Íñigo Méndez de Vigo recuerda a su suegro, el marqués de Albayda: del selecto grupo de los segundos

Era amigo de sus amigos, apasionado por la fotografía, la música sacra o las nuevas tecnologías

Ramón Pérez de Herrasti y Narváez ABC

POR ÍÑIGO MÉNDEZ DE VIGO

Hay personas que dejan su impronta en el recuerdo de los demás no por lo que han hecho sino por lo que han sido. Ramón Pérez de Herrasti , marqués de Albayda, que falleció en Madrid el pasado 13 de octubre, pertenece al selecto grupo de los segundos. Nació en la capital de España en 1927 en el seno de una familia monárquica, entre cuyos antepasados se encuentran Domingo Pérez, quien desde su Azcoitia natal siguió a los Reyes Católicos en la conquista de Granada; Francisco de Pizarro , que incorporó el Perú a la Corona de España; o el general Narváez, protagonista del reinado de Isabel II .

Se licenció en Ciencias Químicas tras cursar sus estudios en las universidades de Salamanca y Granada, ambas ciudades muy ligadas a su familia. Combinó su carrera profesional en Energías e Industrias Aragonesas con la llevanza de una finca agrícola en Jaén, donde impulsó numerosas iniciativas.

En 1956 se casó con Begoña Urquijo y Eulate ; de ese matrimonio nacieron sus hijos Íñigo, María, Álvaro, Inés, Estanis y Natalia. Muy niñero, algunos le recordarán jugando al fútbol con sus hijos y amigos en la playa de Fuenterrabía donde su gran parecido físico con Bobby Charlton , el fabuloso 10 del Manchester United, motivó alguna que otra chanza. Dotado de una notable personalidad, era un gran amigo de sus amigos con los que compartía su pasión por la fotografía, los deportes, la naturaleza, la caza, la música sacra, los coros de Verdi o las nuevas tecnologías.
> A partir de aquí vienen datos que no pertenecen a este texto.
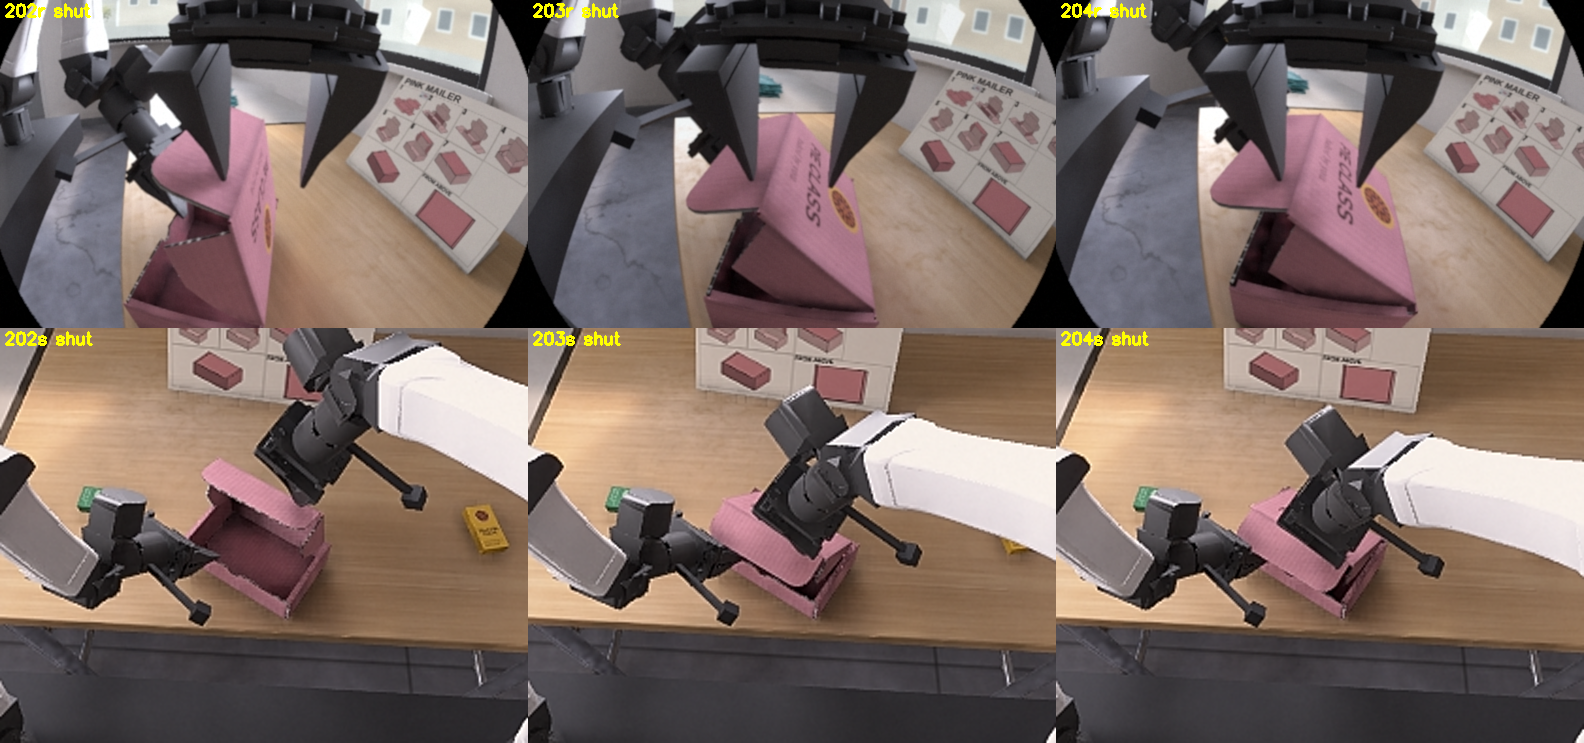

En su inseparable moto, que utilizó hasta bien entrados los 80 años, acudía a la Hermandad del Refugio para atender a los necesitados o para acompañar a un amigo al hospital.
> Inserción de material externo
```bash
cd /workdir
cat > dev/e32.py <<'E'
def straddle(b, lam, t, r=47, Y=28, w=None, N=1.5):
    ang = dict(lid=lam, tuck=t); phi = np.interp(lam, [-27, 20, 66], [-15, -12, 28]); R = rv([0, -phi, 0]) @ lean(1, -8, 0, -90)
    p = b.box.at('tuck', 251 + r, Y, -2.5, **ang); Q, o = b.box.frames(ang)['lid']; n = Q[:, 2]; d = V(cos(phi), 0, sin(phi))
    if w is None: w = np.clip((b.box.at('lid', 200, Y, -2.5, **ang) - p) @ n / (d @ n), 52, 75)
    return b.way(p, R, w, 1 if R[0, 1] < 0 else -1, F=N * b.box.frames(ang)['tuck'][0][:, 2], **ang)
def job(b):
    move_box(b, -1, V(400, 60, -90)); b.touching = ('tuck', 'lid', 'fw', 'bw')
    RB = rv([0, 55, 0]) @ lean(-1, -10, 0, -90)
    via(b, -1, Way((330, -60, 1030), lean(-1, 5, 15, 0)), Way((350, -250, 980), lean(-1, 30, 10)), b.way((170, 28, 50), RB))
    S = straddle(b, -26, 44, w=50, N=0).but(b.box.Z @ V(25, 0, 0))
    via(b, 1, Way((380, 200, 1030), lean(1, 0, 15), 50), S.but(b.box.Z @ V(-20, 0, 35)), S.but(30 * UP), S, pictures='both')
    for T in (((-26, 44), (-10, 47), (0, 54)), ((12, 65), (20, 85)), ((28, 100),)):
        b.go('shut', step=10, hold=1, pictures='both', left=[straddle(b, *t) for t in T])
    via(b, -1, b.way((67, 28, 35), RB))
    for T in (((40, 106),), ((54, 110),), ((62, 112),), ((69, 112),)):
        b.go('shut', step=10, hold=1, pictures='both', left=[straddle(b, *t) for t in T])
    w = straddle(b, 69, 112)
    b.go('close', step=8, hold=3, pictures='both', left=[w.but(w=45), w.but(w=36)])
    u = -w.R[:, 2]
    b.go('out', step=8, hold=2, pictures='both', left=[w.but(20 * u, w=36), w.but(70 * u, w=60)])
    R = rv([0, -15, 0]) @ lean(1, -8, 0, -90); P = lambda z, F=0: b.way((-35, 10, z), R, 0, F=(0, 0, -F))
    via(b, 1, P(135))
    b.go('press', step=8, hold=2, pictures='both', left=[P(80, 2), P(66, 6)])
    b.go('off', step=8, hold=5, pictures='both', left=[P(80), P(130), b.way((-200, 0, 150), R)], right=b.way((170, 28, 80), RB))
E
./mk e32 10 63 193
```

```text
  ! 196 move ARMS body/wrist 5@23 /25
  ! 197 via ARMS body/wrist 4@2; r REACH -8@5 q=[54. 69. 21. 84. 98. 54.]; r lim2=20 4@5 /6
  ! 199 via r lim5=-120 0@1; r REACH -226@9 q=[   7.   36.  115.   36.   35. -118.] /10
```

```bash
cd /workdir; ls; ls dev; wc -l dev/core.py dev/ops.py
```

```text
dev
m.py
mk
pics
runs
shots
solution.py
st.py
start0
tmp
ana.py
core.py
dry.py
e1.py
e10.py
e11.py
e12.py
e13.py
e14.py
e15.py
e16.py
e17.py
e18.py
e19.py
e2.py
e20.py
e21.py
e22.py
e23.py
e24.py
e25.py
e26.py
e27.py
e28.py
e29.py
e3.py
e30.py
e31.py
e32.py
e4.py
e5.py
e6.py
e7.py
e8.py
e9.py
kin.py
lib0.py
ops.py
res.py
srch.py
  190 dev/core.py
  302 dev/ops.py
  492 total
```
También era aficionado a la buena mesa. De ahí que una invitación a una suculenta fabada en el Horno de Santa Teresa me fuera más que útil para que accediera a mi matrimonio con su hija María. Sencillo, bromista, incluso guasón, fue un padre y un marido ejemplar. Por ello, el fallecimiento de Begoña hace una década le produjo una enorme tristeza sólo compensada por el apoyo y el cariño de sus hijos y los juegos con sus nietos Inés y Alfonso. Hace unos pocos días un repentino malestar se convirtió en una rotura de la aorta. Estaba plenamente consciente cuando los médicos le anunciaron la irreversible situación. Entonces Ramón, que había vivido como un caballero, supo morir como un santo, acompañado por los suyos, con una confianza absoluta e inquebrantable en Dios. Cuando en su funeral esta tarde suene la música de « La muerte no es el final de camino » su familia y sus amigos, con lágrimas en los ojos y alegría en el corazón, entonaremos estas hermosas palabras.

«En Tu palabra confiamos

con la certeza que Tú

ya le has devuelto a la vida,

ya le has llevado a la luz».

Adiós Ramón. Hasta siempre.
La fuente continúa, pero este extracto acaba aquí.